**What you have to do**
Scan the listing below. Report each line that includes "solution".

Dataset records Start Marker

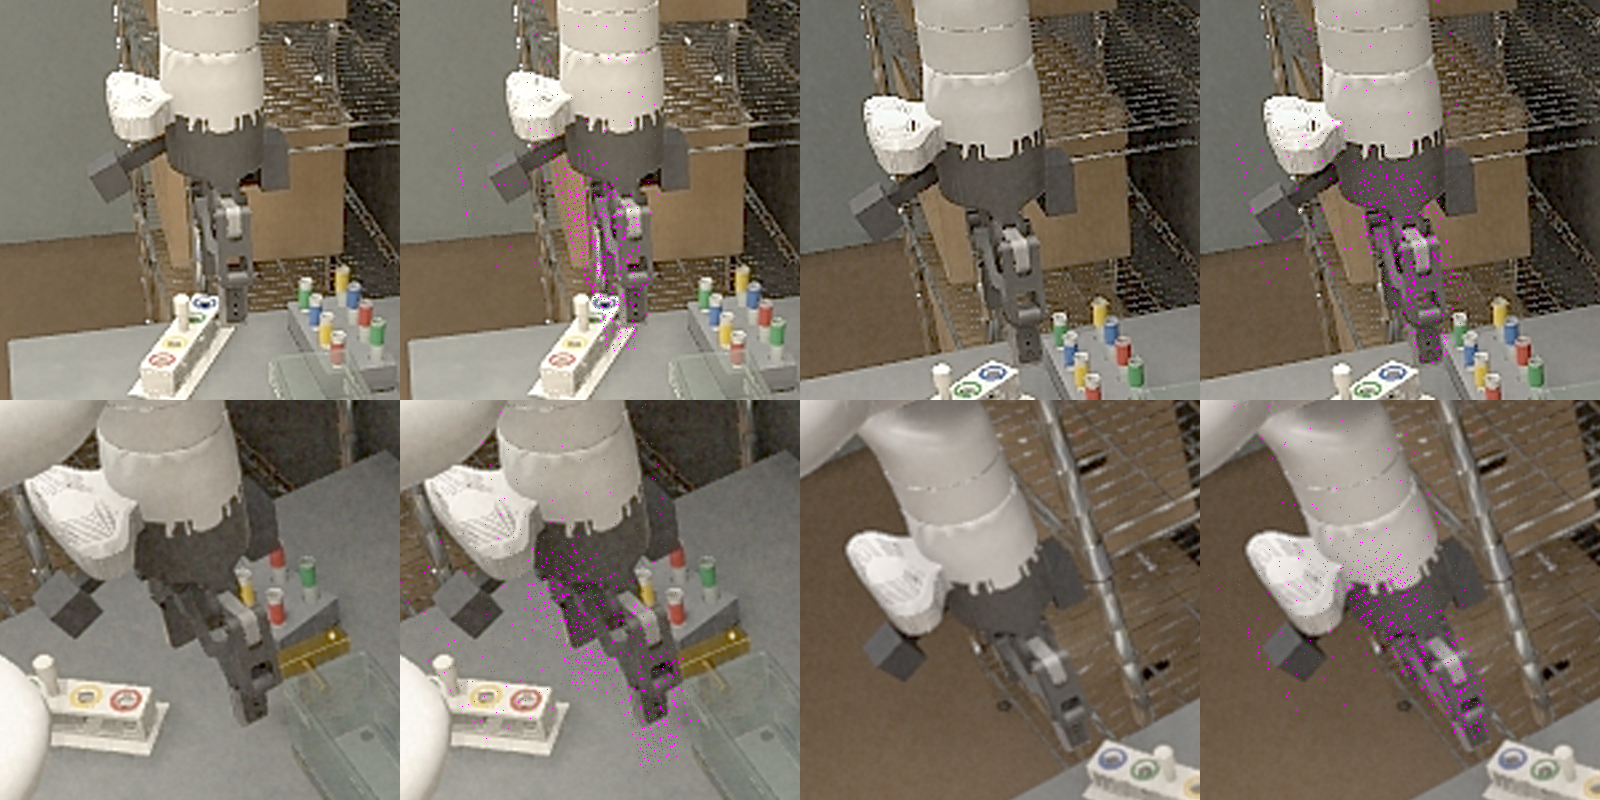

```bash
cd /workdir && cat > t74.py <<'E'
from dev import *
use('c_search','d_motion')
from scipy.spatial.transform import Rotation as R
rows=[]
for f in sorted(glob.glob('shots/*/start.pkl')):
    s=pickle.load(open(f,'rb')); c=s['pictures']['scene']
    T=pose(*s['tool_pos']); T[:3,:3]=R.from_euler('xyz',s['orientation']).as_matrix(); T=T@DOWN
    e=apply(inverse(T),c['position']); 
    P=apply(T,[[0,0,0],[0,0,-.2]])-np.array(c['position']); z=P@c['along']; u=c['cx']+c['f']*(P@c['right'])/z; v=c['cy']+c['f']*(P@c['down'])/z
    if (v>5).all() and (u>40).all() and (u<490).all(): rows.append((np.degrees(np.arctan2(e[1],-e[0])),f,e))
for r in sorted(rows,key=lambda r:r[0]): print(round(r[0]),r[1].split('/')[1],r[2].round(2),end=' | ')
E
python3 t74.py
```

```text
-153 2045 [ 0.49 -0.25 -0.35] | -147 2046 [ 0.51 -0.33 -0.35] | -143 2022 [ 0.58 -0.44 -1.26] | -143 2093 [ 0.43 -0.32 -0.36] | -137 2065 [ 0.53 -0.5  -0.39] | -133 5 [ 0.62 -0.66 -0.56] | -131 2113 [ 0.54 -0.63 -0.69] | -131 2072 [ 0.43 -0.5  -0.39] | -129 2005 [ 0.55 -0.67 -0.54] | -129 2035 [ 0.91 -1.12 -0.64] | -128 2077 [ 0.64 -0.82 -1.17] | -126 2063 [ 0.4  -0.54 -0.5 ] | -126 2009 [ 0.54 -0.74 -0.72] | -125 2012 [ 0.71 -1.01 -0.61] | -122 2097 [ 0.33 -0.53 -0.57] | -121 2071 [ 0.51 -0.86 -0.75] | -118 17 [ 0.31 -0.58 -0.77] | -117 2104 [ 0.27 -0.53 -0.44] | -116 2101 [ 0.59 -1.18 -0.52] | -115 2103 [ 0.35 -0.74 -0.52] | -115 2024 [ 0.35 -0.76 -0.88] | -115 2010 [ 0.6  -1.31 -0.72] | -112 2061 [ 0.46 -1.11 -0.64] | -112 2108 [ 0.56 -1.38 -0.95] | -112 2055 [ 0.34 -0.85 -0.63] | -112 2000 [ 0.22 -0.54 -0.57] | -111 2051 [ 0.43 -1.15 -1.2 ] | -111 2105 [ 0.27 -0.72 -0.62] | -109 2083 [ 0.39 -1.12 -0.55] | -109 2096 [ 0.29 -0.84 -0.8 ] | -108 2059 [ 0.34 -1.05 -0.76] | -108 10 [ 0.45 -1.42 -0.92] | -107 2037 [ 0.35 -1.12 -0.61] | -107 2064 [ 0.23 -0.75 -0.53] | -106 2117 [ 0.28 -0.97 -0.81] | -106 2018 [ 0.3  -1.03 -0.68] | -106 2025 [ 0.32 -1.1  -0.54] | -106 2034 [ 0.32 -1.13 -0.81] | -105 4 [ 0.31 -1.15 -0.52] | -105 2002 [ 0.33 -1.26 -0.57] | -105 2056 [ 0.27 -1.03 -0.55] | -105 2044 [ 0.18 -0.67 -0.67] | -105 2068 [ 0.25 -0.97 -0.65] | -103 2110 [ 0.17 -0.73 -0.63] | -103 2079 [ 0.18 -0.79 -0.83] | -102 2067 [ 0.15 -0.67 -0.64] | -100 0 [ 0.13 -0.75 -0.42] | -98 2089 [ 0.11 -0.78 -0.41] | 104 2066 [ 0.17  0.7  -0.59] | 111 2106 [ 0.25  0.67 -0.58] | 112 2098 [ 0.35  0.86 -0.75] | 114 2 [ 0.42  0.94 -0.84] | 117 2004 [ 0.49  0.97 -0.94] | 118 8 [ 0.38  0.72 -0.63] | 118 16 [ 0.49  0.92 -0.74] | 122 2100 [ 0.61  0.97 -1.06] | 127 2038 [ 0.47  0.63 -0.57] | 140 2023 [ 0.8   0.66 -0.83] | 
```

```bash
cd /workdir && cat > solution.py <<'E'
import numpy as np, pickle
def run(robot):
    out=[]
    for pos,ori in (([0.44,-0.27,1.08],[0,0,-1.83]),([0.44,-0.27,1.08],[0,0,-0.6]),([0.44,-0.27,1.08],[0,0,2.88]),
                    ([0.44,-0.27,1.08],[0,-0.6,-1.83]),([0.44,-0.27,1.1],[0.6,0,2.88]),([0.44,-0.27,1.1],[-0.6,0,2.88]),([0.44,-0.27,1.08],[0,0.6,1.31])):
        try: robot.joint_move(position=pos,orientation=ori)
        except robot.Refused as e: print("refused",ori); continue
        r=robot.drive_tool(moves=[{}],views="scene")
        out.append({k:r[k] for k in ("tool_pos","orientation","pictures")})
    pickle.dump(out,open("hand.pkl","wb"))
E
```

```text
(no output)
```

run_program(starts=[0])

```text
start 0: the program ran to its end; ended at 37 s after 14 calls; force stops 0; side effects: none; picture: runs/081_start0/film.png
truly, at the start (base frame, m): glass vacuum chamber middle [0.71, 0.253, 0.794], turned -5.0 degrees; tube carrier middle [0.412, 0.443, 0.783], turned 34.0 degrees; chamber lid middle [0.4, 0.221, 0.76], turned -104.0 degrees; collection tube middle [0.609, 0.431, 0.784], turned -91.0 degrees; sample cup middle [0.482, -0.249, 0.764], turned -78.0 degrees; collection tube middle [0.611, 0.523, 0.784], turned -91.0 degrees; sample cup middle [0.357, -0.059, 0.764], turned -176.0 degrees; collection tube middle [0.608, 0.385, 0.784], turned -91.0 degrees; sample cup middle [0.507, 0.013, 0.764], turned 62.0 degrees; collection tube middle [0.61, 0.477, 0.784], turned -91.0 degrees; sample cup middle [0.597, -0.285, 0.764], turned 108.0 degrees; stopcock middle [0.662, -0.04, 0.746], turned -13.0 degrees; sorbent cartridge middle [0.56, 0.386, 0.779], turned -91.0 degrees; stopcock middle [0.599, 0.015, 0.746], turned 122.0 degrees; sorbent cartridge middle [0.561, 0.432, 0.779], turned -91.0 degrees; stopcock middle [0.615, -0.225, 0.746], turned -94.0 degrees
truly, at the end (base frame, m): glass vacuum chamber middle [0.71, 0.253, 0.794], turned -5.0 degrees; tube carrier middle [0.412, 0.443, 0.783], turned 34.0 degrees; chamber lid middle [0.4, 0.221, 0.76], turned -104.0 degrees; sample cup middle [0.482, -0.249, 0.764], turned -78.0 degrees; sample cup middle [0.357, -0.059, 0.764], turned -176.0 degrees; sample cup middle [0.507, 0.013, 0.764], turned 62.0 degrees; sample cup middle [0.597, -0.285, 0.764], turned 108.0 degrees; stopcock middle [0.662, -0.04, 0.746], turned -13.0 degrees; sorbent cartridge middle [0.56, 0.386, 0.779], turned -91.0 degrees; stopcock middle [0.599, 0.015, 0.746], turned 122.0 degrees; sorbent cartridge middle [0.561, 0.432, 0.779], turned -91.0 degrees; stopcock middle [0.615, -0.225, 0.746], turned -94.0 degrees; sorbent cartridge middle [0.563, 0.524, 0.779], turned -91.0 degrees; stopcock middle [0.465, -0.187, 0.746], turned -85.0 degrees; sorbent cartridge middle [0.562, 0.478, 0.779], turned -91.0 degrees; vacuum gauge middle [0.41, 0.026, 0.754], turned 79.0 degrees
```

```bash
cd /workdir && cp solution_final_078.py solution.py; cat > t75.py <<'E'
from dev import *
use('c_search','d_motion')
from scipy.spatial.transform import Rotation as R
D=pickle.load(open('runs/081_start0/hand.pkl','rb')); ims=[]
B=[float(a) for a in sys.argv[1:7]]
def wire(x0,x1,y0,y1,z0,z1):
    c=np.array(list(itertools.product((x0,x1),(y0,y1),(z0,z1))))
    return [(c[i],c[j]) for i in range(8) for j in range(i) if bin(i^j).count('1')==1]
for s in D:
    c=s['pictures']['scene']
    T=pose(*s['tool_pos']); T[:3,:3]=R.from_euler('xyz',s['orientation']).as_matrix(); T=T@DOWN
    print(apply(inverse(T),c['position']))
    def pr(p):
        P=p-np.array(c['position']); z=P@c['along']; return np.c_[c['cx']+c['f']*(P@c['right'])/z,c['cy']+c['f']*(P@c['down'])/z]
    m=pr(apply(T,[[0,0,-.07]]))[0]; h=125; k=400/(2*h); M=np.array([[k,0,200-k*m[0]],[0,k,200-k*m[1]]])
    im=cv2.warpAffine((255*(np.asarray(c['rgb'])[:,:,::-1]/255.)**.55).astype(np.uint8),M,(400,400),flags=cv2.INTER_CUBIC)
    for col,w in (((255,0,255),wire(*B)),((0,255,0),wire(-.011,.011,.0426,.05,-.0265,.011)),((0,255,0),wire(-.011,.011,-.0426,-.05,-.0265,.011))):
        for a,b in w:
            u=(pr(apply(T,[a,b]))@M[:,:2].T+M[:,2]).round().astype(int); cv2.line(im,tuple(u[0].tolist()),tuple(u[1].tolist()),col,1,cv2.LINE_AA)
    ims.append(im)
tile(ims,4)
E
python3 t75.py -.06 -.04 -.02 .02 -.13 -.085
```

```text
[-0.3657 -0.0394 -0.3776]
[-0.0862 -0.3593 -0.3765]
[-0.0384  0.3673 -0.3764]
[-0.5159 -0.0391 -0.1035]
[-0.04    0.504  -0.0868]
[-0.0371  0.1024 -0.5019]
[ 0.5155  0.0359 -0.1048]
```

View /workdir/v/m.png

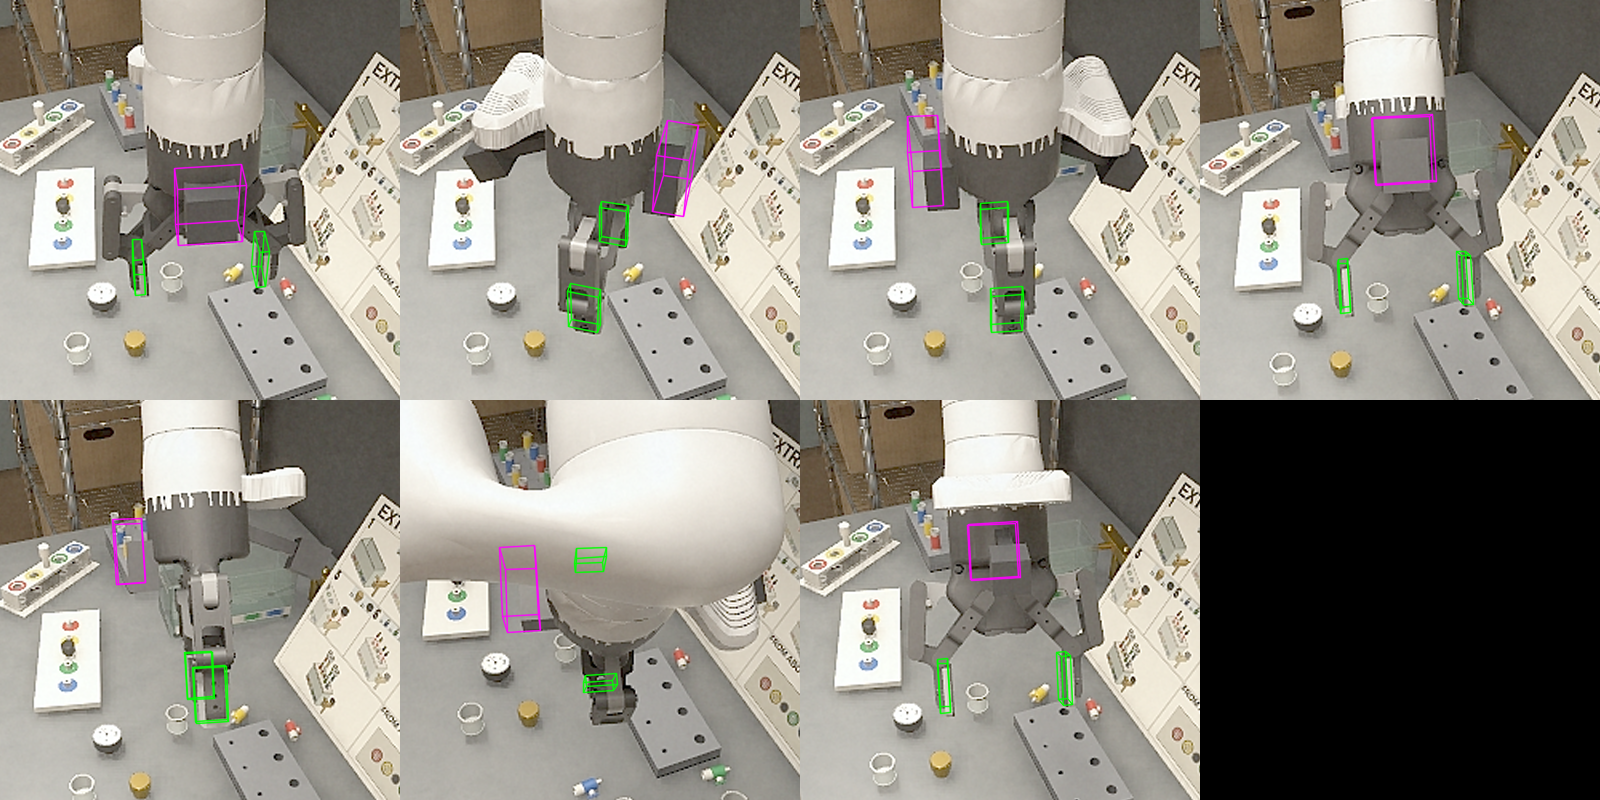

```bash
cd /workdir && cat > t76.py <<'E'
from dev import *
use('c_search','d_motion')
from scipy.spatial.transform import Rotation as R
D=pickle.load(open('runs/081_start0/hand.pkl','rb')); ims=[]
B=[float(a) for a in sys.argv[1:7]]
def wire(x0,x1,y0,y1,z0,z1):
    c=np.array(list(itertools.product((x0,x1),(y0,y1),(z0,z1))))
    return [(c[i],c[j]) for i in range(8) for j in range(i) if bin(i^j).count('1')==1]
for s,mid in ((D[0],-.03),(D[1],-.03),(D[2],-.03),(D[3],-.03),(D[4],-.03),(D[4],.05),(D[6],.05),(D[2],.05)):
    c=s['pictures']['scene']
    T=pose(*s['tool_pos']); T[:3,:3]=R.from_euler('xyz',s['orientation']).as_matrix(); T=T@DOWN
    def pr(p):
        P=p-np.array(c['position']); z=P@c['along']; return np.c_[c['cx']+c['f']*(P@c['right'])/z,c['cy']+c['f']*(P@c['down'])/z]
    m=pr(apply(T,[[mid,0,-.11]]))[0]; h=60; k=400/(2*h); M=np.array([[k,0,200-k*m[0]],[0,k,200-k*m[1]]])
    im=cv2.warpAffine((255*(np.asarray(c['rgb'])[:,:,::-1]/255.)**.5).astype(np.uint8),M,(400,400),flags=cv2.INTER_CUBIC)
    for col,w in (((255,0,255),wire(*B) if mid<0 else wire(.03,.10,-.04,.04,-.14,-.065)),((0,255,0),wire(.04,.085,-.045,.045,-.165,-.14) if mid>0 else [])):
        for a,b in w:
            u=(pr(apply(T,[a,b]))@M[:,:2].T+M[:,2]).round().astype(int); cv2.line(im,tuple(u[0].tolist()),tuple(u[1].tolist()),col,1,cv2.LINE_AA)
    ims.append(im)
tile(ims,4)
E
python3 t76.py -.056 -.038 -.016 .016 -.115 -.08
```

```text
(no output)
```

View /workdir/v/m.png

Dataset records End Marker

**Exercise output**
cd /workdir && cat > solution.py <<'E'
cd /workdir && cp solution_final_078.py solution.py; cat > t75.py <<'E'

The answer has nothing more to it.